We had similar likes and dislikes for what would work, so we started working together. Then Graham had the idea for an Arthurian setting with a more dark ages feel than Pendragon (we both loved Bernard Cornwell’s Warlord Chronicles trilogy), and I did lots of research, our friend Andy Sangar put together an Arthurian timeline, and we both did lots of writing. I don’t want to write about the writing and research process, interesting though it was at the time. I want to write about the extra stuff that was involved aside from just writing the thing involved in bringing the game to print.

At various stages in the draft, we each ran a few one-shots using the system, including one that became the scenario in the main book. I also ran a campaign, which let me see for the first time how other people reacted to character generation. I didn’t change the rules during play- that sort of thing tends to derail games, but I did get lots of ideas for tweaks afterwards.

When the tweaks were made, we did some serious self-editing, before contacting an artist, Jason Behnke and map maker, Steff Worthington. Steff came up with a lovely map of dark ages Britain, and, with his friend Genevieve Fournier, gave us some handy feedback on the Gazetteer, which was duly incorporated. And Jason’s art when it came was absolutely beautiful, going a long way to defining the look of the book. It was the quality of the art that led to the decision to make a full colour version available. The art consists of a covers and a full page spread in between each chapter.

We then asked for playtesters (thanks to our lead playtesters, Neil Gow of Omnihedron Games, and Ben Quant), Graham set up a website, and I started promoting by chatting about the game on forums.
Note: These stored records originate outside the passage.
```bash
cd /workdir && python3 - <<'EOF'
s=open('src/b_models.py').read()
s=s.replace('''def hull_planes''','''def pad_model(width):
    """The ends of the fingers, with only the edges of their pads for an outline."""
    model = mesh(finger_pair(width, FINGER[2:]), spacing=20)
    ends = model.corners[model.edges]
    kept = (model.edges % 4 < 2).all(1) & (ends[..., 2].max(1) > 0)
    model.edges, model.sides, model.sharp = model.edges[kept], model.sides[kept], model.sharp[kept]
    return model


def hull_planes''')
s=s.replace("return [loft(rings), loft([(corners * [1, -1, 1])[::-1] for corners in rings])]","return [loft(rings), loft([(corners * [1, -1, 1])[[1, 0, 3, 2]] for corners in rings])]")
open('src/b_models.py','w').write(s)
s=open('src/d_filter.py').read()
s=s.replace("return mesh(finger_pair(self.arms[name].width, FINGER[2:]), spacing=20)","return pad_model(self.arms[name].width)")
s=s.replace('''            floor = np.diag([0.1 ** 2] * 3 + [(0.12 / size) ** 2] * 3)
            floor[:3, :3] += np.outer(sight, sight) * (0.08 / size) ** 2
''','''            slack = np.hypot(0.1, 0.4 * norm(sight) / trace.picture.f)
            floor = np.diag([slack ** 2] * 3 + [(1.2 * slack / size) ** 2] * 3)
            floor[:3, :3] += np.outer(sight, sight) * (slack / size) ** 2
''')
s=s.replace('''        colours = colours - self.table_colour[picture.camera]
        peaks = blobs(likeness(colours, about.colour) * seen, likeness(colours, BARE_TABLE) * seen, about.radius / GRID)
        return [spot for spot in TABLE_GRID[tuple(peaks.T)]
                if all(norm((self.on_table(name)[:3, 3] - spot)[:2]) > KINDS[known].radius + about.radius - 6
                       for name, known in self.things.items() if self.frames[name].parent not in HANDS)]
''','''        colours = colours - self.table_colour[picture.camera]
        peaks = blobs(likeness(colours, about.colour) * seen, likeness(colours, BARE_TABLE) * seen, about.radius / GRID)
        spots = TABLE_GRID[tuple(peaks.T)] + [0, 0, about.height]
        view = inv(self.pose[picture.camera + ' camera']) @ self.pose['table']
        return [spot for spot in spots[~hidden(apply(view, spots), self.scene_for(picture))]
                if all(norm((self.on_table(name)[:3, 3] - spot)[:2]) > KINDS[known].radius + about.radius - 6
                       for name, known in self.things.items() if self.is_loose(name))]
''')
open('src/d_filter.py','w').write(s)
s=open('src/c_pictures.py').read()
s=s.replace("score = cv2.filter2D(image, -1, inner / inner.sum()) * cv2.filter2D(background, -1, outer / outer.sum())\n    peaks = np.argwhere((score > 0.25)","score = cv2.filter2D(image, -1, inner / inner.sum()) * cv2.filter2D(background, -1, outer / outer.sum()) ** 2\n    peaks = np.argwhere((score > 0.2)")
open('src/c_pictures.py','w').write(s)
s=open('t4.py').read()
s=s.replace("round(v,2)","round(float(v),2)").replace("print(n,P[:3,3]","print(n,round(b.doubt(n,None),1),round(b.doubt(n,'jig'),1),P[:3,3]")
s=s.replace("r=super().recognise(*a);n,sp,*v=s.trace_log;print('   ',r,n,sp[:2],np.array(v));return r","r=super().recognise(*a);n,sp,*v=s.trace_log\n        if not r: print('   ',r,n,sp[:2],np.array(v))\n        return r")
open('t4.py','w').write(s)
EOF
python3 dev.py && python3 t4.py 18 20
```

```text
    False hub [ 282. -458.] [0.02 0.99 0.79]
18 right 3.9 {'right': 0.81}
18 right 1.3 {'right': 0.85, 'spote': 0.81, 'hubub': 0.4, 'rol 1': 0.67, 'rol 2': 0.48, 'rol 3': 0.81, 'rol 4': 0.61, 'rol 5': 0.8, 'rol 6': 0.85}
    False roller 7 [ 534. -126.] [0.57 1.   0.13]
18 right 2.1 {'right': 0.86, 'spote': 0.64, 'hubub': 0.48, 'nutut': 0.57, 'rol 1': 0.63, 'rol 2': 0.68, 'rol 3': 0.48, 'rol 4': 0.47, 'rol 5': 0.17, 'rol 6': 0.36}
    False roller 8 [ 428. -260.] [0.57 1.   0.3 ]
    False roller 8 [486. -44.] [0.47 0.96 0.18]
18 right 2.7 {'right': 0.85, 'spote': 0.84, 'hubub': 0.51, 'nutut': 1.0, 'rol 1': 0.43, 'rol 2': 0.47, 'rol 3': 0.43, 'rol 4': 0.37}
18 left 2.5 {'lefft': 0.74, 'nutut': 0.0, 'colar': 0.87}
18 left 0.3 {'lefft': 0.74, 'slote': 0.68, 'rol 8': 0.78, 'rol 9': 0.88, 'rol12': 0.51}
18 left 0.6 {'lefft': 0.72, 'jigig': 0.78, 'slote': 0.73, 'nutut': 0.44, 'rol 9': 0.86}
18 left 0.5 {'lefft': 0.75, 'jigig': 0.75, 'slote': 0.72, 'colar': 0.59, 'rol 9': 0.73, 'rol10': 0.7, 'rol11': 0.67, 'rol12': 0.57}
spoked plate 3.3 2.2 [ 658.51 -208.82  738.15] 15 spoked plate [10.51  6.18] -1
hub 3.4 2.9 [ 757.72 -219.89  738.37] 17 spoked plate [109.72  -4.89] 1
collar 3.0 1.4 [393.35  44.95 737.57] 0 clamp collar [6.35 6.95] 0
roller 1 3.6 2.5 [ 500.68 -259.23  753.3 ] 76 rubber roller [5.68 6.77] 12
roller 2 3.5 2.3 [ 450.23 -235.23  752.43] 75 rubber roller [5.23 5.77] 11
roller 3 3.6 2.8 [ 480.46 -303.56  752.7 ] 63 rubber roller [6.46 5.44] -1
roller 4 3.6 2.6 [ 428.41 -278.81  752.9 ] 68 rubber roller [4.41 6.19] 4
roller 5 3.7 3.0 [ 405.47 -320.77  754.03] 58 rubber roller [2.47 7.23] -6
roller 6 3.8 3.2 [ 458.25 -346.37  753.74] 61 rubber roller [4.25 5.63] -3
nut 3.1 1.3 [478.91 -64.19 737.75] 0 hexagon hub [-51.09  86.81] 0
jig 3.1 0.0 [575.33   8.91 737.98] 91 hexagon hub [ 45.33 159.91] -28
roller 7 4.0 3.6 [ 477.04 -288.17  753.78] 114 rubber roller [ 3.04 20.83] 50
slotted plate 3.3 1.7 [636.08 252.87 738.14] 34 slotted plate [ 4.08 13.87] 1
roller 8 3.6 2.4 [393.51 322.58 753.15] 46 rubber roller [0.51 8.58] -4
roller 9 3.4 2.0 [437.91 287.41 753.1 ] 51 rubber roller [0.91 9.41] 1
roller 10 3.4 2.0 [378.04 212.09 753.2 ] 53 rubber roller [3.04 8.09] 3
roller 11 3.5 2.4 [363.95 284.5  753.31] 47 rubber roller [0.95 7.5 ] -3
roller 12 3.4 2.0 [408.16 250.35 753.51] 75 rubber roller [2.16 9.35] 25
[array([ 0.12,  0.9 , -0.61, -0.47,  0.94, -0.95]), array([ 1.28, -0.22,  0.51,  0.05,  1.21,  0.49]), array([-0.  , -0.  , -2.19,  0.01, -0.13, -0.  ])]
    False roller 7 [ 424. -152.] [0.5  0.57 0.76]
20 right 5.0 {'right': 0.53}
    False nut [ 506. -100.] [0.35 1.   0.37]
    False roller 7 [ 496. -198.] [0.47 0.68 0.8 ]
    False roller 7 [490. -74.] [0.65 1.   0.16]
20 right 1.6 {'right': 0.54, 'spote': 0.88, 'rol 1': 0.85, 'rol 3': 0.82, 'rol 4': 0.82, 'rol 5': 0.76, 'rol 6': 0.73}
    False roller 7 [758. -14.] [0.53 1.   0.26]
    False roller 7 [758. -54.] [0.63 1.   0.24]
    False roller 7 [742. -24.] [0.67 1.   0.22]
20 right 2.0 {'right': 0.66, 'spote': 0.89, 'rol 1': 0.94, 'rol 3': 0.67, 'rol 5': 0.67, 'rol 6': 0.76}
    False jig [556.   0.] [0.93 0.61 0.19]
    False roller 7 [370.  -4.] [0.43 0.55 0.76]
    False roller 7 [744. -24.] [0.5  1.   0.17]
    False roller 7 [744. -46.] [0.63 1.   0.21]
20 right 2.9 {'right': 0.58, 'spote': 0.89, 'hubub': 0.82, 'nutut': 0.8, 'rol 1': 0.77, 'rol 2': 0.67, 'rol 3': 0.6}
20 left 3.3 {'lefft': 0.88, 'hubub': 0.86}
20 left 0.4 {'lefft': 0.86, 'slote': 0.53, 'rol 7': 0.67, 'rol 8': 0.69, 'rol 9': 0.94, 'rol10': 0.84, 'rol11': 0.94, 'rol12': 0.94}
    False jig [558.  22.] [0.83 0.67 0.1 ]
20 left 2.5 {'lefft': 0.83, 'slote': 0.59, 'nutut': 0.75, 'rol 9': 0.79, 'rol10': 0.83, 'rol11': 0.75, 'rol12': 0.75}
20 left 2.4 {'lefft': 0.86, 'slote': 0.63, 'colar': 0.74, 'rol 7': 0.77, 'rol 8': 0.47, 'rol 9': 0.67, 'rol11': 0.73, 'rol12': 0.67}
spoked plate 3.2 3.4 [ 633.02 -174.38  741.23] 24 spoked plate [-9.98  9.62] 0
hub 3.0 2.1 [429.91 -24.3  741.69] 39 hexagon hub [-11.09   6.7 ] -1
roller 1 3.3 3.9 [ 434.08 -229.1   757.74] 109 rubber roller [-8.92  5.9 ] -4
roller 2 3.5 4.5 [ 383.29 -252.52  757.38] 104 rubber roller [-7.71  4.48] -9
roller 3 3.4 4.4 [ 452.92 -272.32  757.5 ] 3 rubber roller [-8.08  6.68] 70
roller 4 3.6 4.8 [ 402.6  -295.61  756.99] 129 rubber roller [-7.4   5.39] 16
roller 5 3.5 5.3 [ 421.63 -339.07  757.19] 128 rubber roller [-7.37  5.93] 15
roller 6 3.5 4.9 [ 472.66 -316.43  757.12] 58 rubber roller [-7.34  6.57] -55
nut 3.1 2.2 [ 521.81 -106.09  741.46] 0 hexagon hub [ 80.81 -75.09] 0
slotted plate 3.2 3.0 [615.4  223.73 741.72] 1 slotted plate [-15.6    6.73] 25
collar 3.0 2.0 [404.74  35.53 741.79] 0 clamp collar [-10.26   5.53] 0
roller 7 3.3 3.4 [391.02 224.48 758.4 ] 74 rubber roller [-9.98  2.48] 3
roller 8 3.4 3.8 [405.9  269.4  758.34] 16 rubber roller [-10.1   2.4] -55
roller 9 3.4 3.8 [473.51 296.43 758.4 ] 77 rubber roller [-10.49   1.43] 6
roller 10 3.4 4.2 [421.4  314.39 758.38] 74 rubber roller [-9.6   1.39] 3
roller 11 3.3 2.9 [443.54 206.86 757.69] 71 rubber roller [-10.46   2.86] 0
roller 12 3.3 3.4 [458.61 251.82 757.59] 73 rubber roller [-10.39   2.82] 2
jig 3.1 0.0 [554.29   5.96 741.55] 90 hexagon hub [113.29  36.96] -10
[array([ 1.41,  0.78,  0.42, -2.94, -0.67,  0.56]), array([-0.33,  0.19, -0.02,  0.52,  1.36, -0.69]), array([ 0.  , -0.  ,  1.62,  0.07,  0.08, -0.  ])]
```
I started a thread on the ads/promos section of rpg.net, which I seeded with occasional updates, and UK Role Players was good enough to host a forum for the game. Graham set up a page on Google+. This all generated some initial interest which was good.

The playtest feedback was appropriate robust, with comments pointing out that some rules were just plain not working or broken. Others were unclearly written. So we made more changes- that’s what playtesting is for. In particular, Neil really helped us tighten things up.

Then we were nearly done, right? Ha ha ha ha ha. More self-editing. Then an external editor. Mitch Williams volounteered for this noble task, and he helped us clarify many more points in the text where the rules were unclear, and what I thought was a surprising number of little typos and grammatical mistakes. This surprised me- we’d self-edited, and I thought I wrote good anyway. It was embarrassing to find that there were places where I’d done things such as writing “viscous” instead of “vicious”. He’s someone else who went well beyond the call of duty in helping us out.

Oh, and layout. We’d had various ideas, but over time I came to realise I wanted to do layout myself. I knew what I wanted in terms of hyperlinks, bookmarks and index, and I knew that I didn’t trust anyone else to do the job. Lots of work in life is made with that philosophy. Incidentally, by the time I’d started the layout, the initial date I’d mentioned for release of the game had already passed. Whee! There’s a moral there.

So, more layout, which was a fiddly technical job, and more comments from the editor, with bonus layout glitches to spot. More posts on forums as we started getting the lovely finalised art pieces. I also set up a Facebook page to show a bit more off. More interest from people, with a hint of impatience. More helpful advice from Tim Gray of Silver Branch Games, and Neil Gow. Eventually, six months after the initial planned release, the PDF was ready to go. I uploaded it to Drivethrurpg to test it out, and a few hours later realised it was actually on the front page, had generated some interest and sales, and was out there in the world.

We’d done one other thing I thought was rather clever at the time, promising a discount equal to the value of the PDF to any early adopters for the print version when it came out. More on that later. Ah, print. That took another couple of months to sort out. Why? Well, the first few attempts at uploading a print file were turned down- my margins were wrong. Then we got the first proof back, and there were two problems.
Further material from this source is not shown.